Julian flinched like I'd struck him. "I thought… I really thought I was helping. I thought giving them their wolves back, even for a few hours, even if it killed them… I thought that was better than leaving them suppressed forever."
"It wasn't your choice to make," I said. "You could have warned them. Could have explained the full risks. Could have let them decide with complete information. Instead you dosed them without consent. Forced transformations they didn't ask for. Took away the same choice the Alphas took from you. You became exactly what you were fighting against."
The words hit him like physical blows. I watched the realization spread across his face… the horror, the recognition, the absolute devastation of understanding that he'd perpetuated the same abuse he'd suffered.
"Then I've already lost everything," he whispered. "If I'm no better than them, if I've just created more victims, if I've become the monster they made me… what's left? What's the point?"
He stepped backward. Toward the edge. The thirty-foot drop to stone cells below.
"Julian, no… " I reached for him.
"I'm not jumping," he said quickly. Held up one hand to stop me. "I'm not… I don't want to die. I just… I need space. Need to think. Need to… "
His injured shoulder gave out. The blood loss, the exhaustion, the emotional weight of everything finally overwhelming his physical control.
He stumbled. Backward. Too close to the edge.
I lunged. Grabbed his arm. Used my chimeric strength to yank him forward, away from the precipice.
We collapsed together on the stone floor.
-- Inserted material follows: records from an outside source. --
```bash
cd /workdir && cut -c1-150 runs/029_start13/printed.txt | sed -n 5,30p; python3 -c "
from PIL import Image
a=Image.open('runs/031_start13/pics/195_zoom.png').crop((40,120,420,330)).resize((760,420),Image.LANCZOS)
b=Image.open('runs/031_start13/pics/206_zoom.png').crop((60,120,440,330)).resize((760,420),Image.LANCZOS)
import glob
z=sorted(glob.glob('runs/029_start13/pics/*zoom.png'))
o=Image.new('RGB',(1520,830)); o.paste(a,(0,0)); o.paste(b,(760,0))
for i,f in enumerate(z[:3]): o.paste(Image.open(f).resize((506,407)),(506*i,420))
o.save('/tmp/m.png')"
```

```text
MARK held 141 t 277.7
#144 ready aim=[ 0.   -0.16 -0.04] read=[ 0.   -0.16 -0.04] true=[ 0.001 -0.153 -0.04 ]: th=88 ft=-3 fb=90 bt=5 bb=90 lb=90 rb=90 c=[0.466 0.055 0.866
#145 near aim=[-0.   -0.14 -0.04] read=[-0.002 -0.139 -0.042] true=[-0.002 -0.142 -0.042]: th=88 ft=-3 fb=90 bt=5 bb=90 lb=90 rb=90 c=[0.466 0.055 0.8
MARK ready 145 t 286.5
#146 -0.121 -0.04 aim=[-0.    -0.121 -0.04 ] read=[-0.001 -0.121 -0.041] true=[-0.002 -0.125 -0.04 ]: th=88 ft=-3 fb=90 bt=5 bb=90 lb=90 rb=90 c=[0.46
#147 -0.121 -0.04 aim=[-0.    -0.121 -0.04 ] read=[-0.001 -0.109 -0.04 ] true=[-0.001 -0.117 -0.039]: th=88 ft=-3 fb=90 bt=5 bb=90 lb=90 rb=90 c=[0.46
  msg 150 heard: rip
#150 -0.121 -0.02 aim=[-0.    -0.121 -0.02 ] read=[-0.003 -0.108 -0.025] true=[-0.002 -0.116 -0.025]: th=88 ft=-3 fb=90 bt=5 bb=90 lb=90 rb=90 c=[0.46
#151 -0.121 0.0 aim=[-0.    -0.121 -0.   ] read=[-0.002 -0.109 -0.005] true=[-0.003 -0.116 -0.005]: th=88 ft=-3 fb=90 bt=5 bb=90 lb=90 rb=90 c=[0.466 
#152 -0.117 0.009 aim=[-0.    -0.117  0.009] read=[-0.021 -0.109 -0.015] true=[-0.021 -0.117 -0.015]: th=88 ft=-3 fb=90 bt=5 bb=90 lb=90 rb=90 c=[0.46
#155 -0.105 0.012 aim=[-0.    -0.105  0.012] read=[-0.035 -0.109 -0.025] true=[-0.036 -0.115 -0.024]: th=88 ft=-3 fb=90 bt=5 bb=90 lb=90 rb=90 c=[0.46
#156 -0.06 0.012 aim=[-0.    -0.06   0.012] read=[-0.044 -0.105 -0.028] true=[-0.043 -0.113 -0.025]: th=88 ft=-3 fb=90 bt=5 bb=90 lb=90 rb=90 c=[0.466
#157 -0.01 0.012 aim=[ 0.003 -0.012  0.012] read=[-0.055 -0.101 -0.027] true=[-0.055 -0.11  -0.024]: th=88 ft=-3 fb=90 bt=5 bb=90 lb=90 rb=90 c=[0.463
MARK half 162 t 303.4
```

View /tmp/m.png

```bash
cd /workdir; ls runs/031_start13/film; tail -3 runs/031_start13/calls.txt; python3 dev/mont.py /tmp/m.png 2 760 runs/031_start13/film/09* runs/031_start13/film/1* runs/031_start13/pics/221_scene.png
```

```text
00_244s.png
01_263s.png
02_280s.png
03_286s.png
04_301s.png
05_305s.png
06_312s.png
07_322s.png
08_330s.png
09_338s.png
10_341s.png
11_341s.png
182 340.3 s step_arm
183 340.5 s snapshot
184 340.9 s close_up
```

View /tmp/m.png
Me holding my brother while he shook and cried and broke apart in ways he'd probably been holding together for ten years.
"I don't know how to fix this," he sobbed. "I don't know how to undo what I've done. Tyler and Hendricks and those two students and everyone I've hurt… I can't bring them back. Can't make it right. Can't… "
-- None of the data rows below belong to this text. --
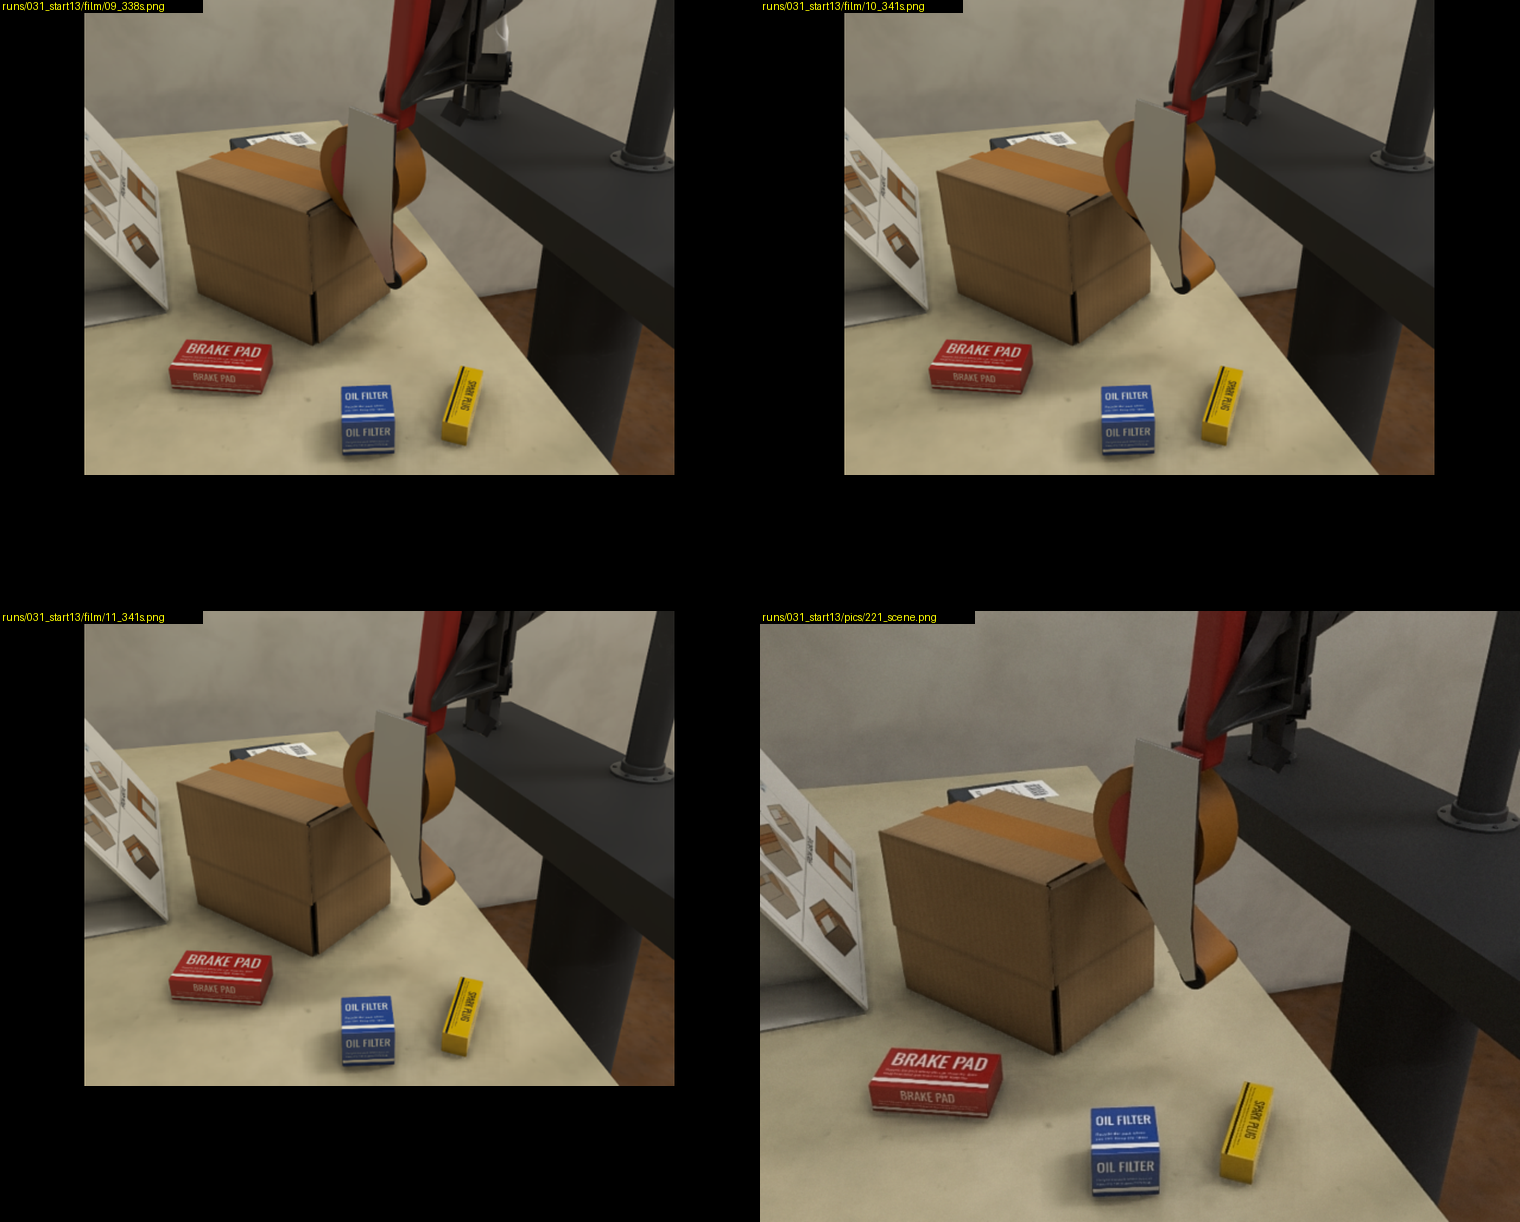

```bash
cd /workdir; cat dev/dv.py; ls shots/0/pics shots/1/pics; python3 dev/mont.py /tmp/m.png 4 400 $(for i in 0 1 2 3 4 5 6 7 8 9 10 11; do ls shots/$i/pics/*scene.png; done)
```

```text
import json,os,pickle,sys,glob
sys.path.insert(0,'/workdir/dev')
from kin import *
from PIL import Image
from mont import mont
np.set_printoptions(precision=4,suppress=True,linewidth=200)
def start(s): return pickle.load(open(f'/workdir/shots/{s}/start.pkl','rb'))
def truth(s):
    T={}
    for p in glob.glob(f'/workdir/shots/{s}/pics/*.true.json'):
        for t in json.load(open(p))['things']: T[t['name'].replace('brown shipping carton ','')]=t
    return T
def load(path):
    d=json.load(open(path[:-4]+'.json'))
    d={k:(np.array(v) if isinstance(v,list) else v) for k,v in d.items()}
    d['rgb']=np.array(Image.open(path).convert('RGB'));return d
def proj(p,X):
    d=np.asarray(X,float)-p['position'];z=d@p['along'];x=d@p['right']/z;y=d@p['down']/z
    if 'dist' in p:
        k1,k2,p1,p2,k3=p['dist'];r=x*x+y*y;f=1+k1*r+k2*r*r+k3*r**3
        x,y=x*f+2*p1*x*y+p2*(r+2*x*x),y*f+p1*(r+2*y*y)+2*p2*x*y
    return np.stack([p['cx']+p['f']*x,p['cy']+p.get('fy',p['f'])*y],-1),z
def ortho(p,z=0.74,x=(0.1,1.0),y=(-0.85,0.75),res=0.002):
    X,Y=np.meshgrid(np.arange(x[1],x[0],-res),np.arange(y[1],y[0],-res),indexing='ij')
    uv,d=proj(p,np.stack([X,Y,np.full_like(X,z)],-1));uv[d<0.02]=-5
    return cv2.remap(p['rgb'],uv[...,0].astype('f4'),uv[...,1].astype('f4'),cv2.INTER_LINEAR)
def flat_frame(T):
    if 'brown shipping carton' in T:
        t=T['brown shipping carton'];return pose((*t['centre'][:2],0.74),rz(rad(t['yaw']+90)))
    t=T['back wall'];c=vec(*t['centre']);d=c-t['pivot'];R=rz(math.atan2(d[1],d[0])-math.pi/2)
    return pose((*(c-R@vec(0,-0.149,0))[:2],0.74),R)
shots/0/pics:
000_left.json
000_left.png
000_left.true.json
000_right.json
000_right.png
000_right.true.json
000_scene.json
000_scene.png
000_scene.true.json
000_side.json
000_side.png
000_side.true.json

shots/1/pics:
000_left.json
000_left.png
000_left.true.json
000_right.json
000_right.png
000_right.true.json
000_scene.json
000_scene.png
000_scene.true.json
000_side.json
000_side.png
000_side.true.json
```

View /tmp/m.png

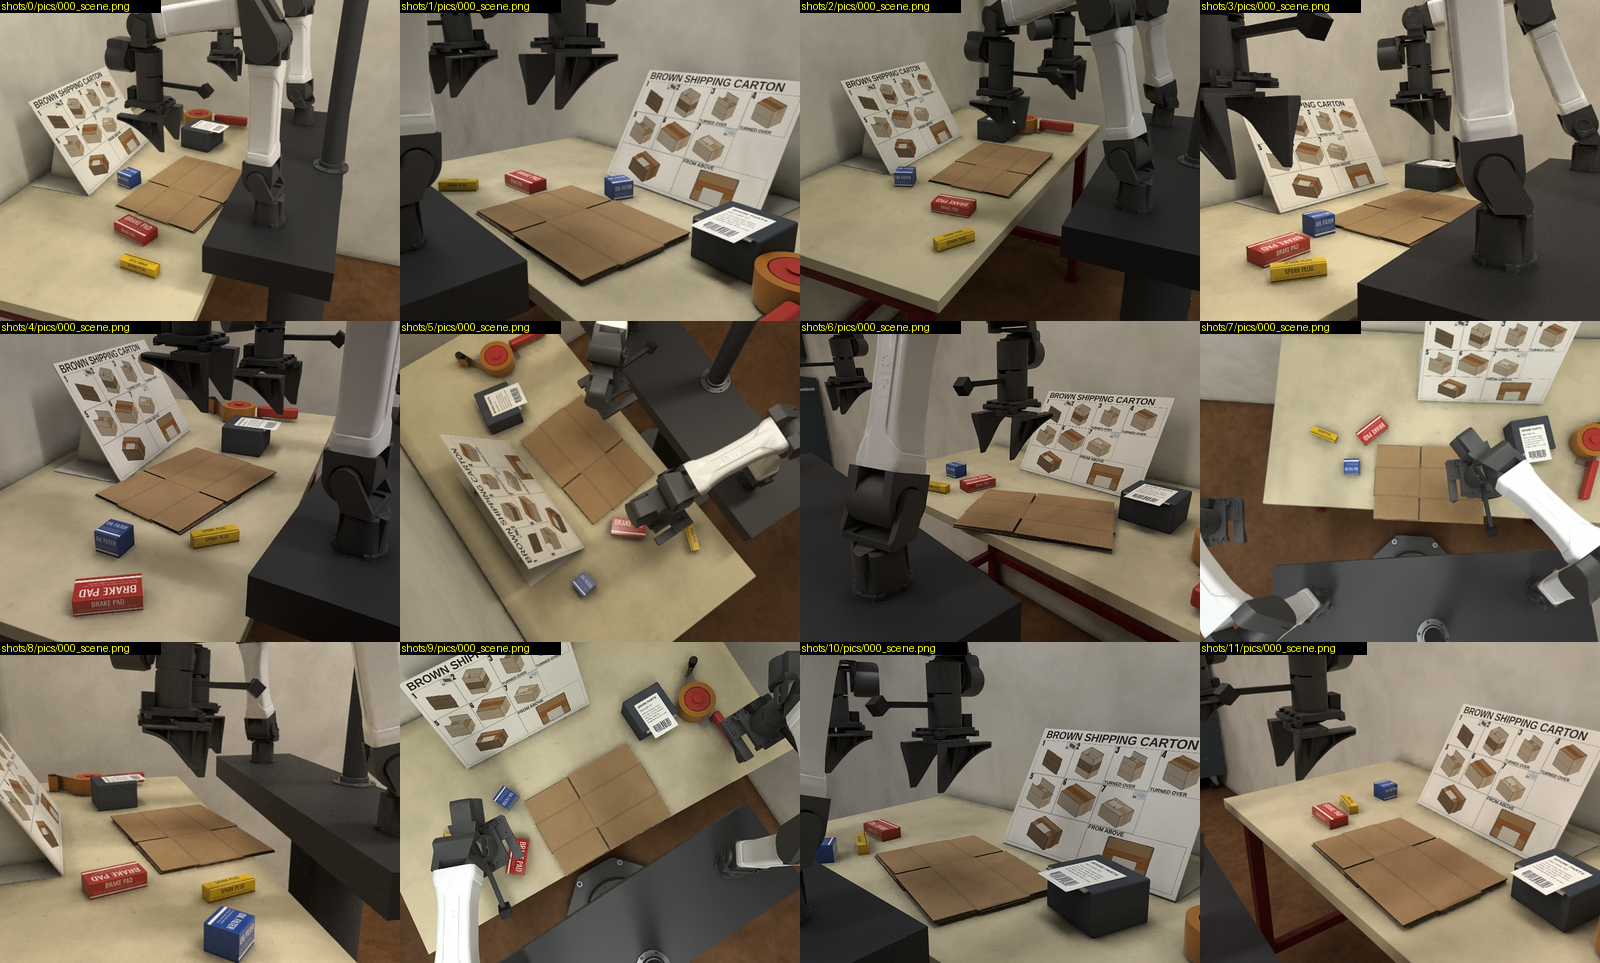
"You can stop hurting more people," I said. Held him tighter. "You can choose differently going forward. You can let us help you instead of doing everything alone. You can trust that reform is possible without you controlling every variable."
"I don't know how to trust." His voice was muffled against my shoulder. "Every time I've trusted someone, they've left. Or died. Or betrayed me. I don't know how to believe in anything except consequences."
"Then start small," I said. "Start with me. Your sister. Who's right here. Who isn't leaving. Who wants to know you even after everything. Can you trust that? Just that? For now?"
Julian was quiet for a long moment. Just breathing. Just being held.
Then, very quietly: "I can try. I don't know if I can succeed. But I can try."
"That's enough." I pulled back just enough to see his face. "For now, that's enough. We'll figure out the rest later. After you get medical attention. After the chaos settles. After… "
Footsteps in the tunnel behind us. Declan emerged, followed by security teams with medical supplies and silver restraints.
Julian tensed. Started to pull away.
"It's okay," I said. "They're here to help. To get you medical attention. To… "
"To arrest me," Julian finished. "For the murders. For the explosions. For everything. I know." He looked at Declan. "I'm not resisting. I'm done running. Just… " he looked back at me, "
And for a moment I thought he would come with us, only to see him taking continuous steps backward.
I ran after coming back to my senses, to catch him only for him to trip.